Jika dicermati, tahun tersebut bertepatan dengan pemerintahan raja Wisnuwardhana dari kerajaan Singasari. Prasasti tersebut dikeluarkan oleh rajamuda atau ‘Yuwaraja’ atau ‘Kumararaja’ Kertanegara. Mengingat di situs tersebut terdapat sebuah lingga dan yoni, diduga bangunan suci yang berhubungan dengan tempat tersebut adalah bangunan suci agama Hindu.
Pada tahun 1986 dilakukan inventarisasi terhadap prasasti Kemuning, antara lain prasasti tg. 137 cm, lb. atas 76 cm, lb. bawah 65 cm, dan tb. 24,5 cm. Lingga: tg. 44cm, lb. 13 cm, Ø. 15 cm. Yoni: tg. 36 cm, pj. 50 cm, lb. 50 cm. Kondisi yang dilaporkan tidak jauh berbeda dengan inventarisasi Bosch dalam ‘OV’ 1916.
Pada tahun 2008 dilakukan inventarisasi lagi terhadap situs Kemuning. Tercatat adanya prasasti, lingga-yoni, arca lembu yang terbelit akar pohon, serta banyaknya bata merah tebal dengan ukuran bervariasi antara 8 x 18 x 21 cm untuk bata dinding dan 11 x 21 x 32 cm untuk bata pondasi.
Dari temuan tersebut, daerah Kranggan secara fakta historis sudah dihuni oleh penduduk pada masa kerajaan Singhasari. Bahkan sebelum itu sudah ada penduduk yang tinggal menetap. Bukti adanya situs dan bangunan suci bersama prasastinya di Kemuning, menunjukkan bahwa desa Kranggan merupakan salah satu desa terpilih saat itu. Tidak mungkin pihak pemerintahan kerajaan mendirikan bangunan suci di tempat tersebut tanpa adanya alasan yang penting.

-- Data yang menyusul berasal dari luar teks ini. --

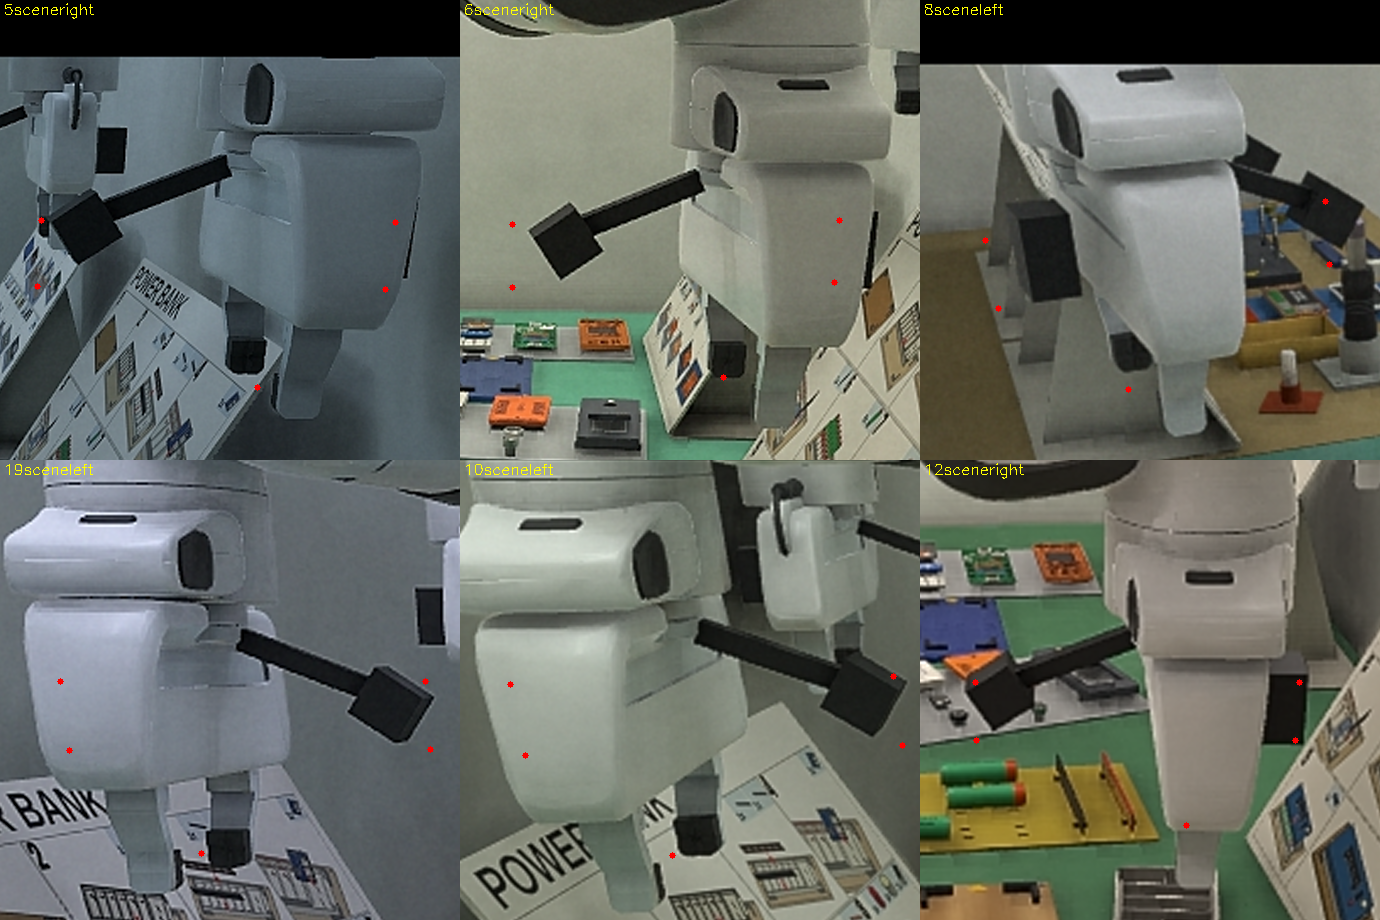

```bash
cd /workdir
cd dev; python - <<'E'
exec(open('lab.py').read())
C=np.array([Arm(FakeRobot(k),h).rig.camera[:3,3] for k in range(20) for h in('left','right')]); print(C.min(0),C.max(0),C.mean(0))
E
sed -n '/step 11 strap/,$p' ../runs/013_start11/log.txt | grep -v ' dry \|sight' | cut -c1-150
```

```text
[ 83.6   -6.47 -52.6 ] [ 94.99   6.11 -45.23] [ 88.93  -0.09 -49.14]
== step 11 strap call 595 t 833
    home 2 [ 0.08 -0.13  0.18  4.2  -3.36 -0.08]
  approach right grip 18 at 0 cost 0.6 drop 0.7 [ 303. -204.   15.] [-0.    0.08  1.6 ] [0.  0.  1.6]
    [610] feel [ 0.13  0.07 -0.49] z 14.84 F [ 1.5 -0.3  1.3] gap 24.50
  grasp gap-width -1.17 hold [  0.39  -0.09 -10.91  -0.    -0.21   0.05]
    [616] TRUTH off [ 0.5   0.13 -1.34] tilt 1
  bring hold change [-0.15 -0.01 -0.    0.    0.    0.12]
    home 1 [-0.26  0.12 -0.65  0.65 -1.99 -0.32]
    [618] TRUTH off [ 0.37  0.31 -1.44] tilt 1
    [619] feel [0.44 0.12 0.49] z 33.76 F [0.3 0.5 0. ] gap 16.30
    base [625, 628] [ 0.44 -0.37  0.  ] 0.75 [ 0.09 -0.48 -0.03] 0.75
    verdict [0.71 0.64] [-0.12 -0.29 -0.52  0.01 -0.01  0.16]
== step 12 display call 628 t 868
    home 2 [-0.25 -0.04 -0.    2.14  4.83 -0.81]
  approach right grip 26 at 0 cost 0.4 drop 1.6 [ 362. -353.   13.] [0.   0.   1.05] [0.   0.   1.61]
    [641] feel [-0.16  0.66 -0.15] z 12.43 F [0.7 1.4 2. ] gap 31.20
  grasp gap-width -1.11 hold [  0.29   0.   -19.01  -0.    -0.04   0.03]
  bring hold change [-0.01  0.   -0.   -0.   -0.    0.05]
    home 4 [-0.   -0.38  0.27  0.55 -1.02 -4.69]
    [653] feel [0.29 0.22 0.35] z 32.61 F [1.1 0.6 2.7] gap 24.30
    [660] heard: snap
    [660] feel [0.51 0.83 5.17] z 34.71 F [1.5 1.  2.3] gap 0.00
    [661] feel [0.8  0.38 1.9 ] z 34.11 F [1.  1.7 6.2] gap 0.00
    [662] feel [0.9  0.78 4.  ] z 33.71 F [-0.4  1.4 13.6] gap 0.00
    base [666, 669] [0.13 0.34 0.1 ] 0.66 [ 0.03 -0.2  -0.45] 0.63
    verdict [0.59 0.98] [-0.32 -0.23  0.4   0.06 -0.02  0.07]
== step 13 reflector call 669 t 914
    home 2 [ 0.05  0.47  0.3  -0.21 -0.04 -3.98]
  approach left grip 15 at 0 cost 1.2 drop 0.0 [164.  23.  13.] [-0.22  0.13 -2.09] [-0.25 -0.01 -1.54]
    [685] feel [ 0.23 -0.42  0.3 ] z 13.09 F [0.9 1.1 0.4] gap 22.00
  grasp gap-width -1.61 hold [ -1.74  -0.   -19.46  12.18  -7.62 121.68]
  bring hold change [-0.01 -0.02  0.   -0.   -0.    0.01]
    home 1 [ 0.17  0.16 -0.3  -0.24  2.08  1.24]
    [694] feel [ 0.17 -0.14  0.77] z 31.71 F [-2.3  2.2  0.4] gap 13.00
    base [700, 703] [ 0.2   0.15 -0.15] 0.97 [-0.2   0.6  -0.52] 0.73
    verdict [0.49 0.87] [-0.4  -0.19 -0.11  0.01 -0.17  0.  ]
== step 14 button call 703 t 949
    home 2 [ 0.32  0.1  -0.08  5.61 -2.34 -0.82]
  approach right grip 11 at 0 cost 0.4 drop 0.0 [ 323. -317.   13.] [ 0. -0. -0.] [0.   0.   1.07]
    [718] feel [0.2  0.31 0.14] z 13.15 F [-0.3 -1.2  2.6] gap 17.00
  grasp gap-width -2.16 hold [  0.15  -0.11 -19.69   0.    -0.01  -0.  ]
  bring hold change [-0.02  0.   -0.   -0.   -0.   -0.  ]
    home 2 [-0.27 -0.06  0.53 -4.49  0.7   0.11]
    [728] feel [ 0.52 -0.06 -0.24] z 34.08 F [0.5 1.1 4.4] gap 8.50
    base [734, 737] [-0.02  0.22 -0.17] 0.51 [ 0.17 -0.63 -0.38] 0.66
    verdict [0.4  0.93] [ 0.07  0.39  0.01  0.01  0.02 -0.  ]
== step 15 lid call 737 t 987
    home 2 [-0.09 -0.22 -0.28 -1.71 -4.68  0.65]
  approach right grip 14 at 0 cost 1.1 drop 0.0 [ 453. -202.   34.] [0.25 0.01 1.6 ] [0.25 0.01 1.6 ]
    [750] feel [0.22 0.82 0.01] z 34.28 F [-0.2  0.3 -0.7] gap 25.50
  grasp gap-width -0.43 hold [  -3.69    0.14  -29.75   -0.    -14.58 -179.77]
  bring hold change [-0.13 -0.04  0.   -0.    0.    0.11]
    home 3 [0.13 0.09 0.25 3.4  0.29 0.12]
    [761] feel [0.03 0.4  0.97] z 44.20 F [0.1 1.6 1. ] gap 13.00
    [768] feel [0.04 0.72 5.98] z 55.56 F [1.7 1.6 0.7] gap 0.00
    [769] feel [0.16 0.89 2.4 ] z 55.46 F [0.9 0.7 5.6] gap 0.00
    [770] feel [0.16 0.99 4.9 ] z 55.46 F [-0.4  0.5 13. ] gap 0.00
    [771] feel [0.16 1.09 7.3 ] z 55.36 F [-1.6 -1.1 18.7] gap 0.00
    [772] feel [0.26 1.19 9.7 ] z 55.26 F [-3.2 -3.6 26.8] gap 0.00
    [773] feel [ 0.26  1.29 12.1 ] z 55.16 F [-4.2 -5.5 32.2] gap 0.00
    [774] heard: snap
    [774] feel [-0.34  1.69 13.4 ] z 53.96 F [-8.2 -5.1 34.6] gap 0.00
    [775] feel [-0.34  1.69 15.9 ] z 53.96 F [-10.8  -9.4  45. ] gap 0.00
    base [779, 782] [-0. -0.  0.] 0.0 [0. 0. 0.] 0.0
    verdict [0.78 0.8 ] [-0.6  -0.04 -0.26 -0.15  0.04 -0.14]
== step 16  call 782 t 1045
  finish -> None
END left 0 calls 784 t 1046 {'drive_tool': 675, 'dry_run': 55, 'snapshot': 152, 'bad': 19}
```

Sayang sekali isi prasasti tersebut tidak dapat dibaca. Kemungkinan isinya berkaitan dengan ‘Dharma Sima Swatantra’ atau daerah bebas pajak. Sebutan dharma sima swatantra terdapat pula dalam prasasti Mulamalurung yang satu tahun lebih awal dikeluarkan oleh raja Wisnuwardhana. Adapun isi prasasti Mulamalurung lempeng IV.b tahun 1177 Saka atau 1255 M, yang berkaitan dengan bangunan suci tanah perdikan di suatu tempat di “bumi sebelah timur Kawi,” oleh yang melaksanakan perintah, yaitu sang apanji Samaka, patih dari raja Kertanegara.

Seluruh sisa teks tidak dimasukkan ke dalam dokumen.